The data from Federal Bureau of Statistics have been equally as damning on the performance indicators on sustainable development goals in Nigeria just as the UNDP HDI report. As they “say figures do not lie”. In the Sustainable Development Goals, SDGs’ baseline report 2016 published by the Federal Bureau of Statistics, FBS, most of the indicators are woeful, particularly as it affects the young and the youths. Current data indicate that Nigeria has never so ignored her young people as much as it is currently doing.

Let us review some few data here: 36 per cent of Nigerian youths are currently unemployed. Twenty per cent of youths are currently not in any employment, education or training. They are completely hopeless. For children too, even though not so much is done for them through public policy or family; the adult in the world extract so much from them in terms of forced labour. The FBS study indicates that 47.1 per cent percent of children between ages 5-17 are engaged in some form of unpaid labour or the other. It is tragic that our country has become less caring and more vicious in the abuse of her younger population.

We can change the Nigerian story: Despite the above negative indicators in human development index I remain optimistic about Nigerian development trajectory when we tap and build on the energy, creativity, imagination and the industry of everyday Nigerian which is the most important asset that Nigeria possess beyond her oil wealth and natural resources.

As we pointed out at Imperial College London in November 2016, “it is due to the hard work and industry of the ordinary Nigerians, the nation’s greatest asset, that Nigeria attained a GDP rebased of US$510 billion in 2013 exceeding that of South Africa to become the biggest African economy even in the face of her parlous infrastructure. The fit was a result of the toiling of small scale entrepreneurs who continue to create value without adequate electricity, cottage food processor; without affordable financing, farmers with the scantest of state support artisans, bold and imaginative business men and women, dynamic financial managers, young innovators, creative artist, “hardworking professionals and intellectuals”.

Credible international consulting groups such as Price Water Cooper share in our optimism. According to Price Water and Cooper, Nigerian economy will grow to be the ninth largest economy in the world in 2050 based on very dynamic key drivers of the economy that have to do with the strength of Nigerian people, the size of her market and less with excellence in governance. Below are some of the key drivers that offer possibilities for rapid investment and growth of Nigeria.

  • Nigeria has a robust middle class which according to Standard Bank reportedly grew six folds between 2000-2010

Attractive profile for investors

  • Nigeria has a large market of potential consumers of modern goods and services. These consumers have an attractive profile for investors and manufacturers, they already have acquired the discipline to pay for consumption through savings and earnings and have low household debt.

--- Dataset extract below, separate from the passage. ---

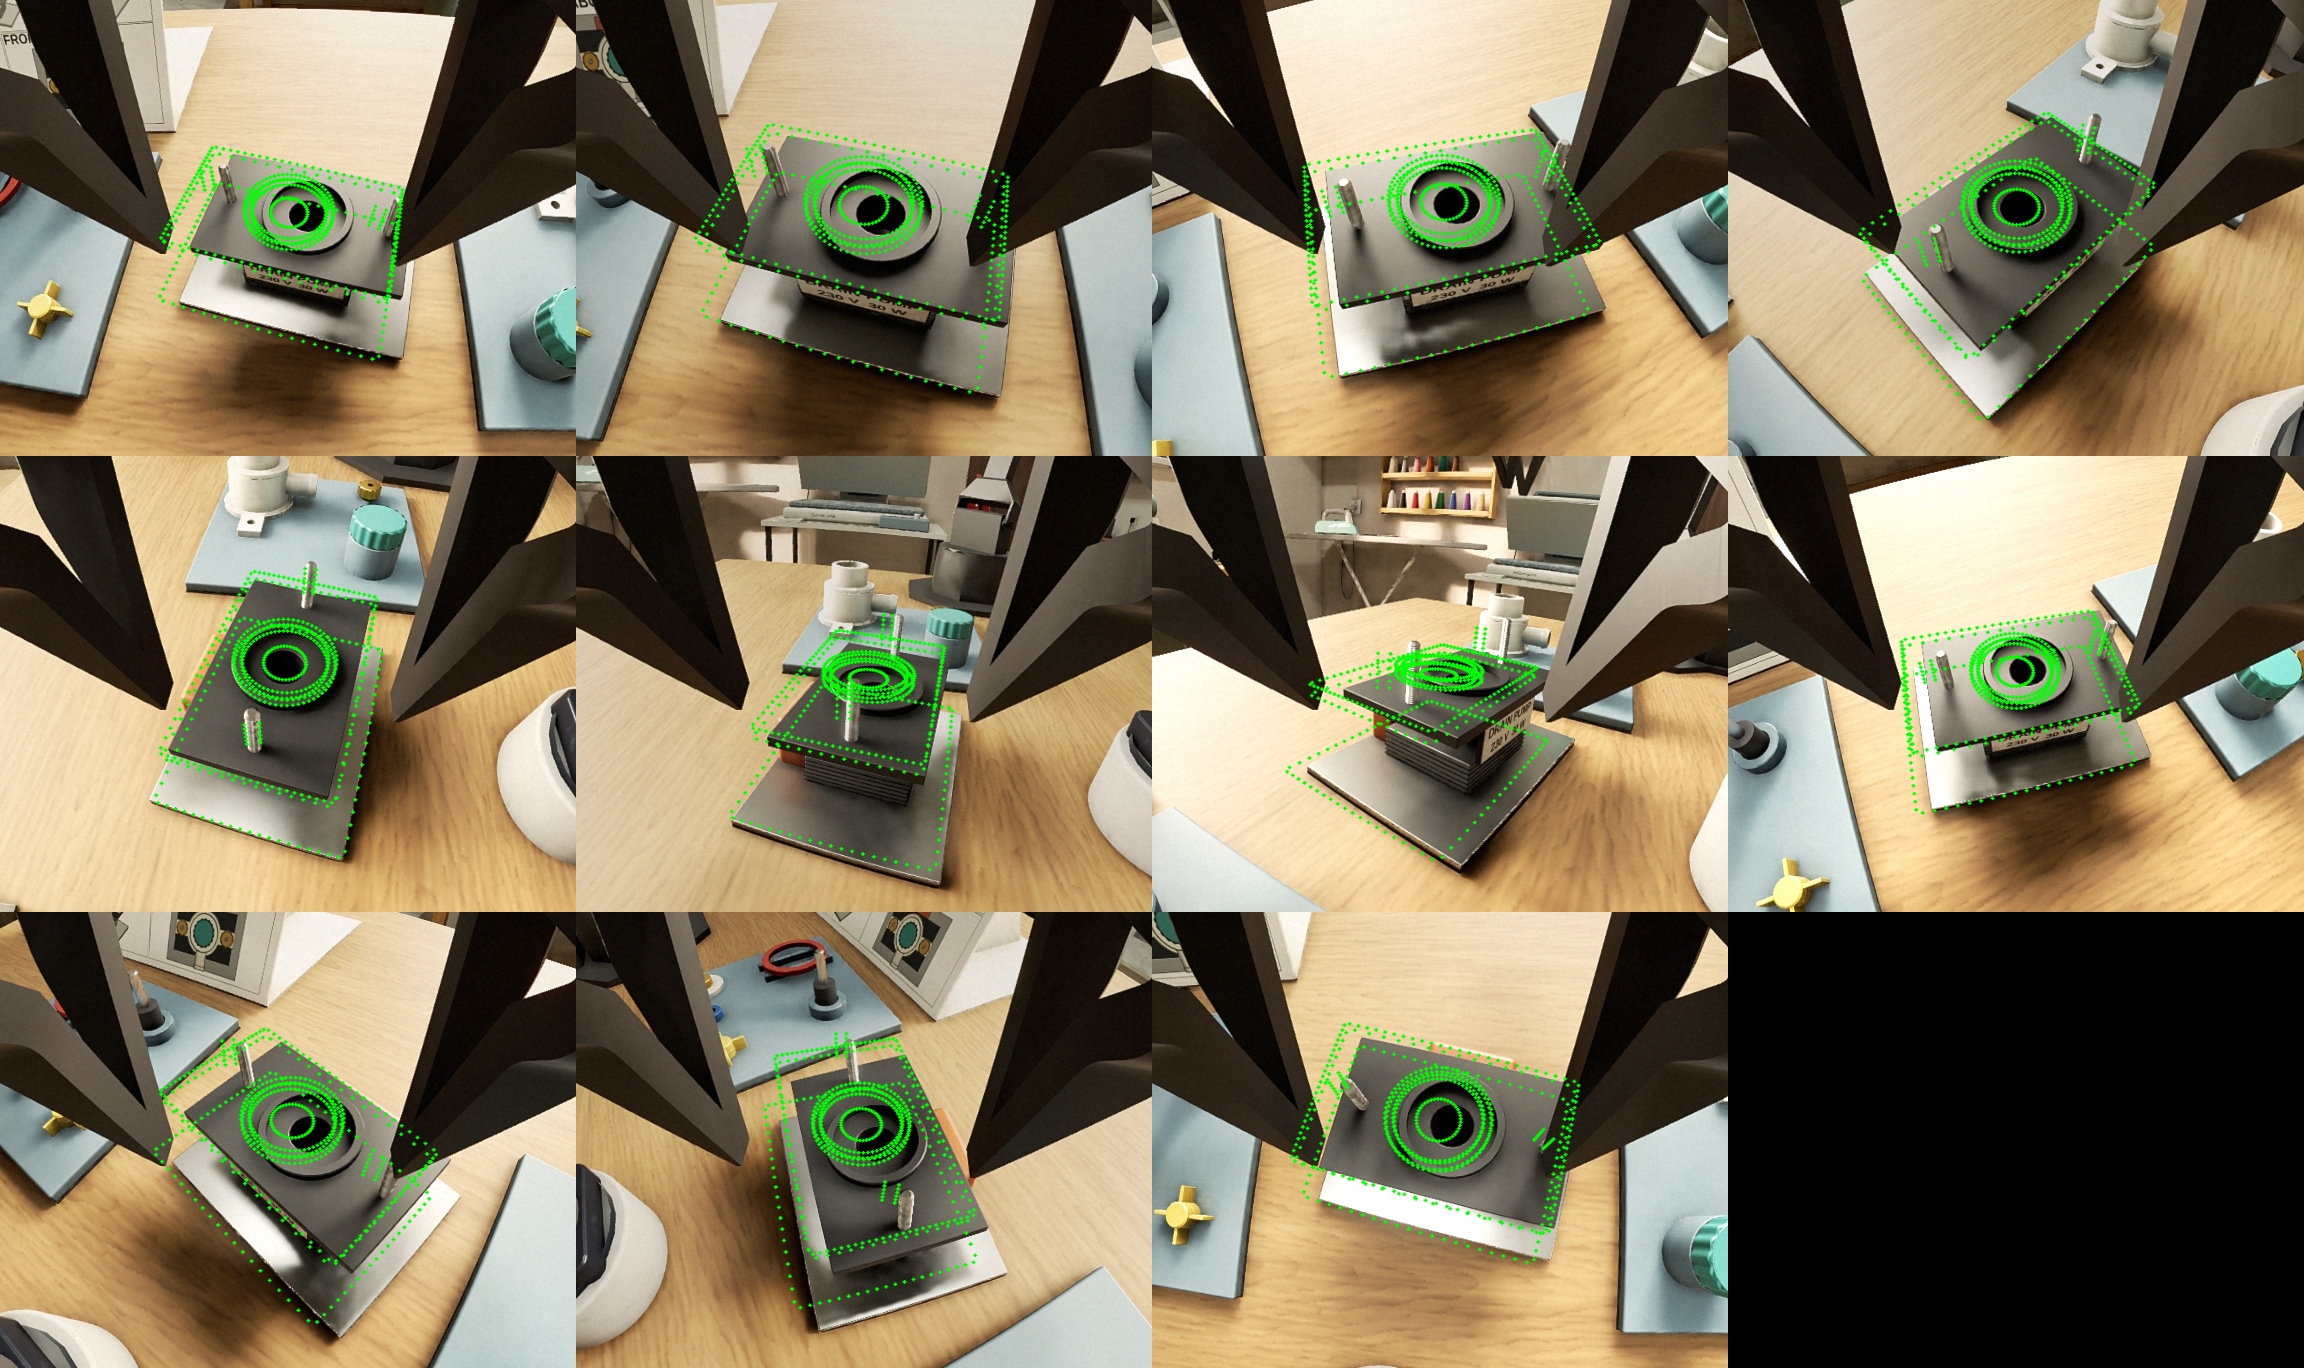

The infrastructure deficit of the country is both a challenge as well as an opportunity for investment. Out there in the global market according to Oxford economist and Pricewater Cooper, there is about US$4.78 trillion globally to spend within 10 years looking for infrastructure market to domicile. Nigeria’s hunger for infrastructure investment and with a high record of IRR (above 18 per cent) makes it a natural destination for massive investment if simple bureaucratic hurdles that have continuously impeded investments can be dismantled.

To be added to the above strength of the Nigerian nation is the nation’s resourceful diaspora community. This community of scientists, intelligentsia, innovators, professionals, footballers and entrepreneurs are adding golden pages to the Nigeria rising story. In 2013 foreign remittances picked as much as US$21 billion to Nigeria, mostly coming from the Nigeria diaspora. The diaspora community will continue to form a major pillar in the architecture of Nigerian socio-economic development.